Australian Ballet shows off its Russian masterpiece


It's a measure of the stature and size of the company and its programmes that the Australian Ballet is about to perform Eugene Onegin for the 250th time.

John Daly-Peoples
Wed, 16 May 2012

Eugene Onegin
Choreography by John Cranko
Australian Ballet
Sydney Opera House

Until May 21
Then
Arts Centre Melbourne – State Theatre
June 23-July 4

It’s a measure of the stature and size of the company and its programmes that the Australian Ballet is about to perform Eugene Onegin for the 250th time.

With its history, experience and practice you would expect a really polished display.

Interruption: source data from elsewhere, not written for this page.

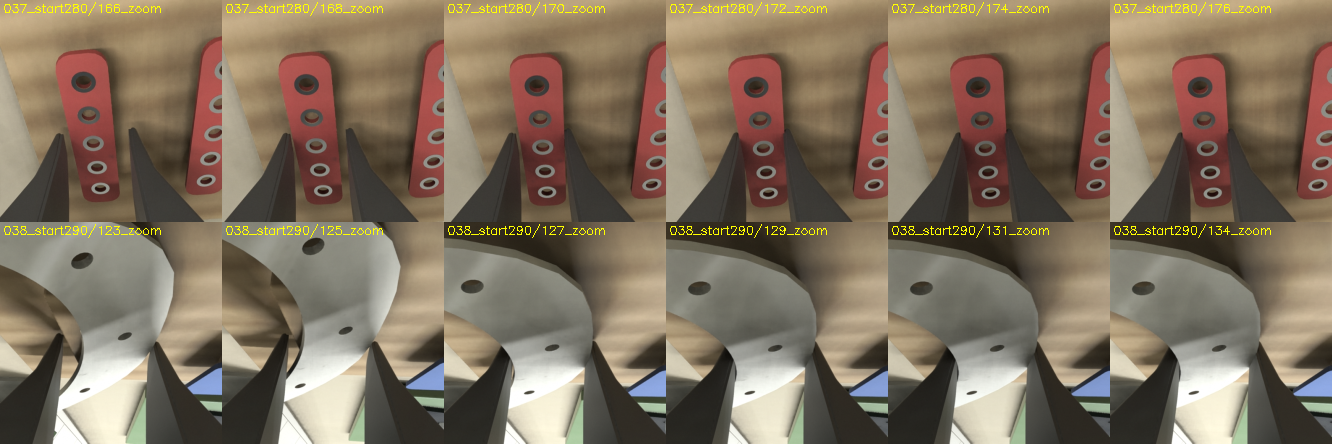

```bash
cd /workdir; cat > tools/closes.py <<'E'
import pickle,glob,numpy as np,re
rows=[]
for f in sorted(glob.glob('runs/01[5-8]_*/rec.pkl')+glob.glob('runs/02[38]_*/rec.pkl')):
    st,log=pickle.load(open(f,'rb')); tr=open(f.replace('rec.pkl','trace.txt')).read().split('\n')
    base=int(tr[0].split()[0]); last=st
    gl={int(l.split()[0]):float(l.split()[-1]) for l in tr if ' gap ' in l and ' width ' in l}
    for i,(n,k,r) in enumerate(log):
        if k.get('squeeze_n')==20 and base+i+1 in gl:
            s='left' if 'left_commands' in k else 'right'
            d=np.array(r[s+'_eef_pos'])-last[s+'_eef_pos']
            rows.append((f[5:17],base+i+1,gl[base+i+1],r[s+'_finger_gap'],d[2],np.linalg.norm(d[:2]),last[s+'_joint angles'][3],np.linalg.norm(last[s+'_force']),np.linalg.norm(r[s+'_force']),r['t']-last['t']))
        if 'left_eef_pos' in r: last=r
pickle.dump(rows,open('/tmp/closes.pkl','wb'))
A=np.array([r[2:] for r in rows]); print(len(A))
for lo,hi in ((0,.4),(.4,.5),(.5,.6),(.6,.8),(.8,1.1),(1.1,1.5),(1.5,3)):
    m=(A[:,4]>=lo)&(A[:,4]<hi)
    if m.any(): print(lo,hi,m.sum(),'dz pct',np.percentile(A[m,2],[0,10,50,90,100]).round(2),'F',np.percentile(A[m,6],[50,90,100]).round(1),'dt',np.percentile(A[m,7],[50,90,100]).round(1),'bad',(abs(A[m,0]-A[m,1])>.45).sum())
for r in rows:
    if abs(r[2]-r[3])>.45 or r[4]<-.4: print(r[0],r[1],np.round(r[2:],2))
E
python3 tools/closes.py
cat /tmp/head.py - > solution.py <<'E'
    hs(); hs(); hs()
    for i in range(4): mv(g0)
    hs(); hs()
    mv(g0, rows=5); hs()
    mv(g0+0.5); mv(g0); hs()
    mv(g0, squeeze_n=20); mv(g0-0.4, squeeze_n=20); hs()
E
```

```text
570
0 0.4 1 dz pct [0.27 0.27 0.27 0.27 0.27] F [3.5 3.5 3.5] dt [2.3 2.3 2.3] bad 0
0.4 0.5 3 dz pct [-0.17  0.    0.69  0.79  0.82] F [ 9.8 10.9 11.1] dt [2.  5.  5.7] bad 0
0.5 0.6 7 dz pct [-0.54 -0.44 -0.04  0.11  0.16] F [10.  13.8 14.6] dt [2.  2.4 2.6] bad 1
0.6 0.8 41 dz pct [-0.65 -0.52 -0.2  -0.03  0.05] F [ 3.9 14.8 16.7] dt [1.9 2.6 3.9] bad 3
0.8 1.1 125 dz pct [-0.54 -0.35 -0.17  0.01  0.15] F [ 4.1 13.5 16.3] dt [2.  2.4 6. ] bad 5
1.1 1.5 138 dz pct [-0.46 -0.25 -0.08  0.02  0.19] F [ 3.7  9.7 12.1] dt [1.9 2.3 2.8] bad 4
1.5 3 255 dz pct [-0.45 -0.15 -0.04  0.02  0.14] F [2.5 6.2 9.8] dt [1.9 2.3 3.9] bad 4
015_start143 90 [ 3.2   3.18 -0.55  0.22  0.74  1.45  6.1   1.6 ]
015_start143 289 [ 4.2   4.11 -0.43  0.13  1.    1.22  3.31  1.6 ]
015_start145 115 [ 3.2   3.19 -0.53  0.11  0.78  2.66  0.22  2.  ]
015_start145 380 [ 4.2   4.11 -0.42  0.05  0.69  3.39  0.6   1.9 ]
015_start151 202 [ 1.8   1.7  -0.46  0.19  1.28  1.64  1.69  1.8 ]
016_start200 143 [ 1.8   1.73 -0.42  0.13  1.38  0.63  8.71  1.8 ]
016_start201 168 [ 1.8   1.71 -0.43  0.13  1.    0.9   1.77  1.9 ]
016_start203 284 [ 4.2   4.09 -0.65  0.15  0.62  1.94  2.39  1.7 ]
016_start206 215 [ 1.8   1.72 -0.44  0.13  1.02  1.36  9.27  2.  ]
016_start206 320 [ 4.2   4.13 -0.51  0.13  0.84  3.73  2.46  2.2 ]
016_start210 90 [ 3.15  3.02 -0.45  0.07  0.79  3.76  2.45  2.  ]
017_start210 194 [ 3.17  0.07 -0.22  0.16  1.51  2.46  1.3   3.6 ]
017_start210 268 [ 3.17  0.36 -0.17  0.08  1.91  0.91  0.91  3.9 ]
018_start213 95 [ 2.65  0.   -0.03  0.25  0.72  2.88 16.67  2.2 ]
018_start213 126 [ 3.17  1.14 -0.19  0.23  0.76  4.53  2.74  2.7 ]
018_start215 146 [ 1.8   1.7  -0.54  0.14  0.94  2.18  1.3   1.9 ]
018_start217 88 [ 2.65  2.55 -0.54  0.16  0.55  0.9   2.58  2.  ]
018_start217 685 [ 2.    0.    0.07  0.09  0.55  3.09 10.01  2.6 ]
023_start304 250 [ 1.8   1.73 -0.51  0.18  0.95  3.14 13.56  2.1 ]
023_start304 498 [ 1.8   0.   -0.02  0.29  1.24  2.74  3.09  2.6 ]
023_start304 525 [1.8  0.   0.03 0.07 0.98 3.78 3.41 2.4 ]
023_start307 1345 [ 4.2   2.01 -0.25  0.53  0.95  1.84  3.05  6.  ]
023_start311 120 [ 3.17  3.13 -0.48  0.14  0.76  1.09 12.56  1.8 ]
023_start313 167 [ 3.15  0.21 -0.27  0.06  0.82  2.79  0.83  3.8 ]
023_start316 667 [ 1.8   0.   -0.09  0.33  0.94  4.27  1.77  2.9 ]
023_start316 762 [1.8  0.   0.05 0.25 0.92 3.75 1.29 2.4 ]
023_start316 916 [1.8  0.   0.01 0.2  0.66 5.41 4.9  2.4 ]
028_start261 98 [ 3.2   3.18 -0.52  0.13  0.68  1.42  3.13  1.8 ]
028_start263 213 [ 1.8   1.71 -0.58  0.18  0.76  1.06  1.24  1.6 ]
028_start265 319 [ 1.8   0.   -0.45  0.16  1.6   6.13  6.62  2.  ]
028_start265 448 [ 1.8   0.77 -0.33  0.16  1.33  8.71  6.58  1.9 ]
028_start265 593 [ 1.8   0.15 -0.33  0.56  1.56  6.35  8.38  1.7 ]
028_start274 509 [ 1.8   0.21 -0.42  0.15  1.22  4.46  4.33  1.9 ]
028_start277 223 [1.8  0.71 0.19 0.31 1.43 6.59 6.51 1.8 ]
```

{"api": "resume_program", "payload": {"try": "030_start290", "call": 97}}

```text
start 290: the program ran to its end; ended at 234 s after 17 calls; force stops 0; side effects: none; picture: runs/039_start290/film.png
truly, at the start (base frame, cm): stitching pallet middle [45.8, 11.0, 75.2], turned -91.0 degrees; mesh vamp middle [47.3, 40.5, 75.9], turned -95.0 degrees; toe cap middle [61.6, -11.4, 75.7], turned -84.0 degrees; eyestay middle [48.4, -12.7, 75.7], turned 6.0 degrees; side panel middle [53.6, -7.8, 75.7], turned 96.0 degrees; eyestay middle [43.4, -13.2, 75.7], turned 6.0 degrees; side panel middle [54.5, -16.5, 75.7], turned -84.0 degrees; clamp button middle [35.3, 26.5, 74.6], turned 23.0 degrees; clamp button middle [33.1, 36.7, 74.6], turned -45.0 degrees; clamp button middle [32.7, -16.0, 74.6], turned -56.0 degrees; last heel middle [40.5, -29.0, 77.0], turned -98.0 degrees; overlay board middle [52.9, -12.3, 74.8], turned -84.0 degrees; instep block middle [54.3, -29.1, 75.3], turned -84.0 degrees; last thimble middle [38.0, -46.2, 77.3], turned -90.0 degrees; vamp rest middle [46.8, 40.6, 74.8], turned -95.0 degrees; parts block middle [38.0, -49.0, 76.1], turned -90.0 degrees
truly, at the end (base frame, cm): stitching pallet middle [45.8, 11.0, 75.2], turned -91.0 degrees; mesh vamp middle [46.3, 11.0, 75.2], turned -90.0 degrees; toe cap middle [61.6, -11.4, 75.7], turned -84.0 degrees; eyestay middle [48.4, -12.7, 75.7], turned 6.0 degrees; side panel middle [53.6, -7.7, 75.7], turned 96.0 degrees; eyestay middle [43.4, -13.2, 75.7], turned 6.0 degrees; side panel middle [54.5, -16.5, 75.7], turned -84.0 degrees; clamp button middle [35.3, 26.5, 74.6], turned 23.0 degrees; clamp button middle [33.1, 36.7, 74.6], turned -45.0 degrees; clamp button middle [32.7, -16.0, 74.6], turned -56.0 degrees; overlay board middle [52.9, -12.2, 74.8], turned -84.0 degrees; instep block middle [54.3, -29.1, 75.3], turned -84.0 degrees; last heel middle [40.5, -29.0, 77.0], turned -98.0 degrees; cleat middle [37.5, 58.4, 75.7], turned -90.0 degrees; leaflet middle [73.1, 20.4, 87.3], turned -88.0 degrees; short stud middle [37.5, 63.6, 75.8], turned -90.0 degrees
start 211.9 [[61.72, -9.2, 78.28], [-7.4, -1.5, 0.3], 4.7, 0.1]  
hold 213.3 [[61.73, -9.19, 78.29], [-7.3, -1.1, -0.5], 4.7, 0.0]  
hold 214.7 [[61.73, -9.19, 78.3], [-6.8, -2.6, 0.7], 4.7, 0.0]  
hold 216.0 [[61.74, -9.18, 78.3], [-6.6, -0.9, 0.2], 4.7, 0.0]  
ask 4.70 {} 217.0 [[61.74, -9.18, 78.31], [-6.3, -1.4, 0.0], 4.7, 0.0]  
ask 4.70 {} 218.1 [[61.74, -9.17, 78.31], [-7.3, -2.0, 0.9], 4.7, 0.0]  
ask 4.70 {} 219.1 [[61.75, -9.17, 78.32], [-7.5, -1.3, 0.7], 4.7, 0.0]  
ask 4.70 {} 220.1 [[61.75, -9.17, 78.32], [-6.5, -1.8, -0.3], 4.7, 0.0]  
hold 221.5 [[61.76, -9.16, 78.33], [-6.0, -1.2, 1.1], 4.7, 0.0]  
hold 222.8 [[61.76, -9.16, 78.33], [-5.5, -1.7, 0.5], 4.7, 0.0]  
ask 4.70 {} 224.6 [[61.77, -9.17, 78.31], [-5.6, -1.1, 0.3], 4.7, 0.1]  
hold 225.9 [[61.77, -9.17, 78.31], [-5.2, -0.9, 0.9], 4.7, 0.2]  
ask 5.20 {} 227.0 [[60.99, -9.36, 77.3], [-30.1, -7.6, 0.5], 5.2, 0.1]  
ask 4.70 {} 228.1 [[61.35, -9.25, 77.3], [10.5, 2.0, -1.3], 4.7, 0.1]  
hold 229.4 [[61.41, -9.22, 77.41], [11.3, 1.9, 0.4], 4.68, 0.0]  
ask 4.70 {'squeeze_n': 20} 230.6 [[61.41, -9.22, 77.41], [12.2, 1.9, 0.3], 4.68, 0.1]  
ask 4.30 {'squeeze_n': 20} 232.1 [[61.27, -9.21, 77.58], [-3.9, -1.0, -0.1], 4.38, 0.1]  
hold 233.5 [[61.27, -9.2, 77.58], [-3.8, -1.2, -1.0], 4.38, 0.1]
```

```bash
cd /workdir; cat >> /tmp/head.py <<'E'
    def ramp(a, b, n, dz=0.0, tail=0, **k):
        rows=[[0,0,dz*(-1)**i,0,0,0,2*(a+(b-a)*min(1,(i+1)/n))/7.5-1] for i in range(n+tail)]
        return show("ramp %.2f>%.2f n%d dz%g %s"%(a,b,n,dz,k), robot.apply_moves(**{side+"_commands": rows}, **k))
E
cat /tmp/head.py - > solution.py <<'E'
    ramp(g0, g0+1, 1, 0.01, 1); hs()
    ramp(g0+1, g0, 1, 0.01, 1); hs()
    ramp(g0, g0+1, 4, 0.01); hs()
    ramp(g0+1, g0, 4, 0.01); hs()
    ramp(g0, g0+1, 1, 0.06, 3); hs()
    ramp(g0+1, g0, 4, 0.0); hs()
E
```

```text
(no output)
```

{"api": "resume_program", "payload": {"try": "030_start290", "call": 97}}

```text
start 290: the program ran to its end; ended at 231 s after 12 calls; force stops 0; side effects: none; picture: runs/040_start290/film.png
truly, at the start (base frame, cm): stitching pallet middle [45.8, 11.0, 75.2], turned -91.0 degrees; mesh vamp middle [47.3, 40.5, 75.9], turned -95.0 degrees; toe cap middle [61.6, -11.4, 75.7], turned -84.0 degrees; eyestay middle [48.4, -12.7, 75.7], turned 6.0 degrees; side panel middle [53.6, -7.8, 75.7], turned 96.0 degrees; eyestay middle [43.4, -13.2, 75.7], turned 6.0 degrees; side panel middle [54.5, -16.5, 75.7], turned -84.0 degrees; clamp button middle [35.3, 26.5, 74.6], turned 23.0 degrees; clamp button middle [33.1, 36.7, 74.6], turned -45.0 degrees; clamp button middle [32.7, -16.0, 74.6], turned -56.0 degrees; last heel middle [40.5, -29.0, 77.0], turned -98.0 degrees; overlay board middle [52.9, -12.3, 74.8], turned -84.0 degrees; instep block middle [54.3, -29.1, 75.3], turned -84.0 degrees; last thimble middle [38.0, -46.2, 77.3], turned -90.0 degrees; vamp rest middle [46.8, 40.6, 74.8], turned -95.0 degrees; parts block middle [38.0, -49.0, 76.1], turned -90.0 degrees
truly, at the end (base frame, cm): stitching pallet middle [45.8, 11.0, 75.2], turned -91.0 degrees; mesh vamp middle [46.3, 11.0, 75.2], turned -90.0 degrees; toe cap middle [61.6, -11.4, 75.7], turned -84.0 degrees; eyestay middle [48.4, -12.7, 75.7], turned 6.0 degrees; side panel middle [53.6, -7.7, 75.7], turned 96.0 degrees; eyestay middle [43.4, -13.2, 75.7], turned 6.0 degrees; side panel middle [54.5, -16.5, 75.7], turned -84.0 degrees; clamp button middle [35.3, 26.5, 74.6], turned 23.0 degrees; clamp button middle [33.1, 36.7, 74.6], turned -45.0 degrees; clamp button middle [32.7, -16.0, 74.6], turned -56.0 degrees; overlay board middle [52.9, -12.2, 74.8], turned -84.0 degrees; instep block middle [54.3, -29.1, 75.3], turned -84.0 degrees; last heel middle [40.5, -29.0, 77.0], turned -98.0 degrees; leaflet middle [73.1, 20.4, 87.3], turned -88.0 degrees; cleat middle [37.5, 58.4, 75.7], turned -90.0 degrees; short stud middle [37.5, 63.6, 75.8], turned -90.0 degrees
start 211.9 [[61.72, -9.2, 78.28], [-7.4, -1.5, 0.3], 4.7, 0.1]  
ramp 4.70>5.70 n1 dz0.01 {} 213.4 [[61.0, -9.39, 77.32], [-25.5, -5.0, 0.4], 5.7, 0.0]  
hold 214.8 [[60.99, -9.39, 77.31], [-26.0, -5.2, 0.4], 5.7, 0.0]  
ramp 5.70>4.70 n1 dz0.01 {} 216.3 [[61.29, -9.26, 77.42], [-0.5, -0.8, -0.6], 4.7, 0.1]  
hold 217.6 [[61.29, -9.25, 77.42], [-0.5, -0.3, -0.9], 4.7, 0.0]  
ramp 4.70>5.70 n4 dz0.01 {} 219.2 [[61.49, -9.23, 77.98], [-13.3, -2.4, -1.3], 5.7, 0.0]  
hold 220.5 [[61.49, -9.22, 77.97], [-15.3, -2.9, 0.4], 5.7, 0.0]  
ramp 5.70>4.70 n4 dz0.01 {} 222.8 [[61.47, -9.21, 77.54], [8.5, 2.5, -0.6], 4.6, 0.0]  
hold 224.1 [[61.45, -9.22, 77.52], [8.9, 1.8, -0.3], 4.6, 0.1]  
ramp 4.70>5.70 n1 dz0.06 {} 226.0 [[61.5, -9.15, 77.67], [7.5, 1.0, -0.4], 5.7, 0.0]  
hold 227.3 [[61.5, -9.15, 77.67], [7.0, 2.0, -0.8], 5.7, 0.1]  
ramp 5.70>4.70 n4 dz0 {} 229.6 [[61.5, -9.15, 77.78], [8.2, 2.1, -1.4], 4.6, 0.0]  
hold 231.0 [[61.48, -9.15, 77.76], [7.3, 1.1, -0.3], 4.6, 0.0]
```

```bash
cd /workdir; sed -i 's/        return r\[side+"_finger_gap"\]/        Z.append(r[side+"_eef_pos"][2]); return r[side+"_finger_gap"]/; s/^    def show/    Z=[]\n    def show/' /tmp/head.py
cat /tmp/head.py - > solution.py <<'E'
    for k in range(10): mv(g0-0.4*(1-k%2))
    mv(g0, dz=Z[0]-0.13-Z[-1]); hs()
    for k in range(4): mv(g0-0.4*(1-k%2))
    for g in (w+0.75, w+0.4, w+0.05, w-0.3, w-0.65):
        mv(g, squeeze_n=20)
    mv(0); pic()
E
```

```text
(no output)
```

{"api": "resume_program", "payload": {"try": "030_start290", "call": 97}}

What you get is a world-class performance – great music, great sets and great dancing. Everything about the production is impressive, sensuous and voluptuous.

Onegin is a standard tale of love and rejection set in mid-19th century Russia.

We encounter Tatiana and her sister Olga at a country house. Olga's fiance Lensky arrives with Onegin, a friend from the city. Tatiana falls for the sophisticated stranger but Onegin is less impressed, seeing her as gauche.

That evening she dreams of being with Onegin and writes him a letter. Next evening at the ball he rejects her and tears up the letter.

Bored with the evening, he flirts with Olga and Lensky takes offence, challenging his friend to a duel. Onegin kills Lensky and, appalled by his actions, leaves.

Several years later he attends a ball in St Petersburg, where he discovers that Tatiana has married Prince Gremin.

Onegin regrets his decision to reject Tatiana and sends her a letter expressing his love.

He arrives at her chamber where she acknowledges she still has feeling for him but she tears up his letter and turns him away.

One of the themes of the ballet is about the superficiality of Russian courtly life and the fascination with style and appearance.

Tatiana first sees Onegin reflected in her mirror as she contemplates her own face and in her dream sequence she conjures up Onegin as a reflection in her full-length mirror.

He is more an insubstantial apparition than a substantial lover.

Onegin is the Russian version of a cad. Society, and particularly young women who read romantic fiction, are beneath him.

Even though he is the handsome elegant Byronic hero, Adam Bull has him looking more a cross between Dracula and a praying mantis as he slinks across the stage.

Central to the ballet are the concepts of love; the innocent but insecure love between Olga and Lensky, Olga’s flirtation with Onegin, Tatiana's marriage to Gremin which grows out of commitment, the naive infatuation she develops for Onegin, her later recognition of the intensity of that passion and the erotic dream sequence.

Onegin also expresses the terrible grief which comes with the recognition of lost love.

It is up to the dancers to depict these expressions of love and each of them manages to convey their emotional relationship with finely nuance dance, from the charming, elegance of Leanne Stojmenov as Olga and the refinement of Brett Simon as Prince Gremin, through to the stylish, embellishments of Adam Bull.

When Olga and Lensky dance there is a lightness to their dance with Kevin Jackson employing slow turns and graceful lifts, but when Onegin and Tatiana first dance there is a greater degree of detachment.

Onegin's lifts are more cursory and his hand movements suggest ennui.

Amber Scott as Tatiana displays a remarkable range of emotions and moods.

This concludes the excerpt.